И тут глаза у меня полезли на лоб.
Нет, не так.
Лоб у меня полез на затылок. Вот так будет вернее.
Передо мной стоял Руни Ривер собственной персоной. Руни Ривер, наш лучший космопилот.
Сначала я не понял, в чём дело. Что-то с ним было не так, но я не мог определить, что именно. Потом сообразил: он поседел. Тридцатидвухлетний Руни полностью поседел. А вот лицо у него как-то неестественно загорело. Оно приобрело странный оттенок: смуглый с оранжевым, словно от воздействия неведомого излучения. Он был похож на негатив собственной фотографии.
- Что у тебя с лицом? - выдавил я наконец. - И с...
Я глупо замахал руками возле головы.
- И этот туда же, - голос Руни звучал непривычно грубо. - Сговорились вы все, что ли? Мог бы по меньшей мере поздороваться. «Добро пожаловать на Землю», например. Или, там, «С возвращением!»... Можно подумать, я тут из увеселительного тура. Из тура, чёрт его дери, выходного дня!
Я вскочил и поспешно протянул ему руку. Он достал из кармана свою: до ужаса похудевшую, с торчащими костями и жилами, обтянутыми высохшей кожей.
Конечно, Руни вернулся не из увеселительного полёта. Он вернулся с корабля «Каммерер».
Корабль «Каммерер» пилоты называли своим благословением и проклятием. Лететь на нём было огромной честью — но и огромной опасностью. Это был лучший аппарат, когда-либо созданный для Института. Устойчивый к радиации, способный видеть и слышать объекты на немыслимом расстоянии, оснащённый самыми совершенными электронными мозгами и практически неуязвимый. Если вам дают этот корабль — значит, вы на очень хорошем счету. Точнее, вы — лучший из пилотов. Готовьтесь принимать поздравления. Можете гордиться собой. Но помните: если вам дают этот корабль — значит, вас отправляют в самый ад.

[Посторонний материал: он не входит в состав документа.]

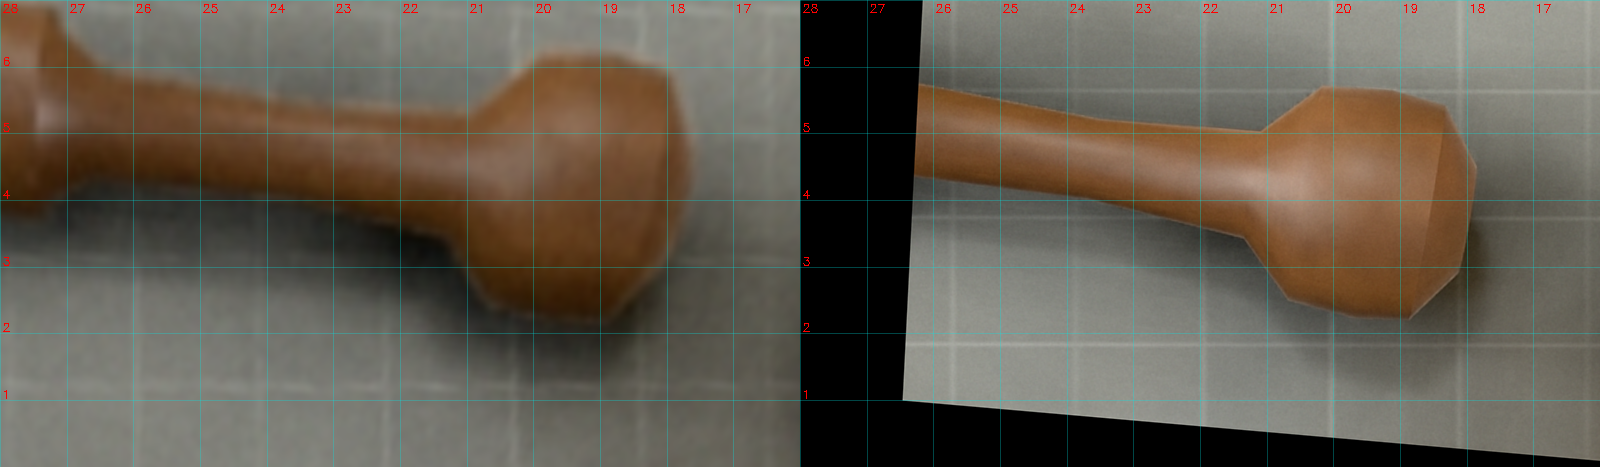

Когда пилоты заявляют, будто завидуют очередному командиру «Каммерера» - они лукавят. В глубине души они с облегчением выдыхают: «Слава силам! Не я».
Мы пожали руки.
- Заходил в пару комнат на нижних этажах, - сообщил Руни уже спокойнее. - Там ко мне приближались на цыпочках, с дозиметром в вытянутой руке. Словно с серебряным крестом. Словно я — нечисть... Но не бойся. Разумеется, меня проверили. Ноль целых ноль десятых.
Я с опаской взглянул на оранжевую руку Руни, но предпочёл поверить. Руни никогда не врал.
- Да, - засуетился я, опомнившись. - С возвращением. Мы ожидали тебя на несколько дней позже... Устраивайся. Сейчас смешаю коктейль. Каплю этанола? Выглядишь кошмарно — уж прости, дружище.
Руни резко мотнул головой. Я успел заметить выражение ужаса на его лице — доля секунды, не больше.
- Хотел поздороваться с профессором Гесперосом, - пояснил он сухо. - Зайду позже.
Он развернулся и направился к дверям какой-то чужой, неуклюжей походкой: должно быть, он отвык от земной тяжести и теперь привыкал к ней снова. Я хотел что-то крикнуть, спросить, каково было там, на далёкой планете, попросить рассказать про корабль - но слова застряли у меня в горле. Даже вид его спины говорил: «Оставьте меня в покое».
*
Это закономерность: все, кто летал на «Каммерере», крайне неохотно распространяются о том, что они видели. Руни тоже предпочитал отмалчиваться. Любопытно, конечно, было всем — но другим, в отличие от меня, удавалось кое-как сдерживаться. Я же, едва заметив Руни в столовой или ингаляторной, бросался к нему с расспросами. Руни выглядел мрачнее с каждым днём. И всякий раз уходил от ответа.
*
Однажды, зайдя к профессору Гесперосу, я случайно взглянул в окно — и остолбенел.
- Что это? - спросил я работавших за экранами студентов.
Посреди двора Института громоздилось странное прозрачное сооружение из трёх сфер. Две сферы, поменьше, лежали на земле. Третья, большая, переливалась в воздухе.
Студенты заулыбались. Кто-то фыркнул. Кто-то - преувеличенно-театральным жестом - закрыл лицо ладонью.
- Нравится? - спросил меня один из них.
- Но что это?
- Руни Ривер. После полёта совсем помешался. Потратил на эту штуковину половину своей премии.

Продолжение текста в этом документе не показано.